Nonetheless, this strategy is feasible provided that there’s an lively CDS marketplace for the foreign money. In case of its absence, he presents another — use the CDS unfold of a equally rated sovereign. India’s sovereign ranking by Moody’s is Baa3, and the CDS unfold for a Baa3-rated authorities bond then was about 2.09 per cent. Subtracting this from the Indian 10-year yield provides a risk-free fee of 4.87 per cent (6.96 minus 2.09).
Since we depend on Damodaran’s dataset (accessible persistently since 2001), we use this second strategy in our evaluation. Hyperlink to dataset > Threat Premiums for Different Markets.
Fairness threat premium
ERP (Rm – Rf) measures the extra return traders demand from equities over the risk-free fee. A easy strategy to estimate Rm is to make use of historic fairness returns, however this assumes the future will replicate the previous.
Damodaran as an alternative adopts a forward-looking strategy, computing an inside fee of return that reductions future money flows (dividends and buybacks) of a broad market index to its present degree.

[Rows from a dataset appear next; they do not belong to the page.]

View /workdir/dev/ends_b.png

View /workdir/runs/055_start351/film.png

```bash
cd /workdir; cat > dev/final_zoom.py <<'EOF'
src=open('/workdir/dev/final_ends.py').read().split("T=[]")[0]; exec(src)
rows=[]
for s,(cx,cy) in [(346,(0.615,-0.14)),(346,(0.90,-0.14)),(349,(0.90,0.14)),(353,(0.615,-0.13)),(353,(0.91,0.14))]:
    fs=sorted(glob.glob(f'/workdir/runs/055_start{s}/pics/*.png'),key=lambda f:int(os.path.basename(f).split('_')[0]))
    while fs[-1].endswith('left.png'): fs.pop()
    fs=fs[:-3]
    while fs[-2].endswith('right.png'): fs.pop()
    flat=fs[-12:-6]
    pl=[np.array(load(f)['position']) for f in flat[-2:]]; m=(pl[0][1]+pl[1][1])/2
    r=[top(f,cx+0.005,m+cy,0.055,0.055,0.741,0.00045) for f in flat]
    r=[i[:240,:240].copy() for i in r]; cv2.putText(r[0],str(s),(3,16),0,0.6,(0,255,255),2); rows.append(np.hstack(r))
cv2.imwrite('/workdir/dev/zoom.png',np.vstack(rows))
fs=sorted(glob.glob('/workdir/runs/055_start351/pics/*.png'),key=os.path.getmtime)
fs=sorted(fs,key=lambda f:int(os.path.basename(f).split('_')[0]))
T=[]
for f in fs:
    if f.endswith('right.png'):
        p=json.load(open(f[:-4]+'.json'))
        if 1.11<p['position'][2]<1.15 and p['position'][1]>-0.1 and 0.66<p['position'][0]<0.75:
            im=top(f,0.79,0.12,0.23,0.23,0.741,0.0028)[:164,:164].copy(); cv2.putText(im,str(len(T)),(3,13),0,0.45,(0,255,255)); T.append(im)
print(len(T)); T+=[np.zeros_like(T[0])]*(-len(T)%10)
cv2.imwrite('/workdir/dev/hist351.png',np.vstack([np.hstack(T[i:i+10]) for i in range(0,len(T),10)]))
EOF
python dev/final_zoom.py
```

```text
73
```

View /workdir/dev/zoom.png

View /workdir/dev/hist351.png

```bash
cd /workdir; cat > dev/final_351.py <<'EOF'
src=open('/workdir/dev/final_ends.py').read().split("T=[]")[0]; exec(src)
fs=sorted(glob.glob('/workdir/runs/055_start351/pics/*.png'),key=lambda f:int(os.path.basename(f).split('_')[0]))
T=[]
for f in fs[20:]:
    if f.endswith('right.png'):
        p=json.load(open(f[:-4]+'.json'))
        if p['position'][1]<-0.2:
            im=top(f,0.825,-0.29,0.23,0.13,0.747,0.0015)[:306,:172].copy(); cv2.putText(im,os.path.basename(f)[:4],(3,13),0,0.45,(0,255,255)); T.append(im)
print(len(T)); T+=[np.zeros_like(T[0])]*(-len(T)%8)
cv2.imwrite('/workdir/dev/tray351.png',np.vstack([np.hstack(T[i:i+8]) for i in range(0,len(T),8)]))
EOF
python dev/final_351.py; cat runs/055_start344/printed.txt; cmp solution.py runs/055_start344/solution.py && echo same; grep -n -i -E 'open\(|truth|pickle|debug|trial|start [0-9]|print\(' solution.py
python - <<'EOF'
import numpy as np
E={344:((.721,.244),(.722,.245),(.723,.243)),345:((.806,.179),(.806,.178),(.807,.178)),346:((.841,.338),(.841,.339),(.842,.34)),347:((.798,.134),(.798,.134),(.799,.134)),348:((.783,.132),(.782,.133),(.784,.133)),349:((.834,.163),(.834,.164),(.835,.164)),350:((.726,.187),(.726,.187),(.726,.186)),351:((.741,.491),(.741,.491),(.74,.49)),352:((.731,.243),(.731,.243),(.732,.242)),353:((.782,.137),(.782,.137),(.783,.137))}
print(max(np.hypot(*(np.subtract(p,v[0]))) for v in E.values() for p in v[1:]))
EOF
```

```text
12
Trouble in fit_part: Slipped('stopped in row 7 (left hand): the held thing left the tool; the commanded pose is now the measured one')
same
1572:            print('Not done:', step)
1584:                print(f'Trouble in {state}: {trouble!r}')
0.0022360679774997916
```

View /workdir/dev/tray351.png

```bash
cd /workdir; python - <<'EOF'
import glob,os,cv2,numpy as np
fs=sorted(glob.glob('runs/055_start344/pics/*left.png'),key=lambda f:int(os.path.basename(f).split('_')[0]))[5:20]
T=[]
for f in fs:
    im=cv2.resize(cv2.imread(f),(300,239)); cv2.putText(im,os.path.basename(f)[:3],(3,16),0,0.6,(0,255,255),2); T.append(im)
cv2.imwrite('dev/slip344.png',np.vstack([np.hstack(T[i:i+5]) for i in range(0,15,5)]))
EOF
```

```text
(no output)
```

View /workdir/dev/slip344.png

Damodaran treats ERP as a sum of two unbiased parts:
(A) Mature market ERP — compensation for inherent threat of equities, no matter geography
(B) Nation threat premium — compensation for working in a particular market or geography
For the mature market, he makes use of the US and the S&P 500 as a result of the index presents strong historic knowledge and liquidity. Nonetheless, since Could 2025, the US is now not an Aaa-rated sovereign and has been downgraded to Aa1. Yet Damodaran sticks to the S&P 500 with a minor extra adjustment for this ranking downgrade, as there isn’t any equal broader market index in different Aaa-rated nations.
Allow us to stroll by how he calculates ERP for an rising market like India, as of April 1, 2026, as an illustration.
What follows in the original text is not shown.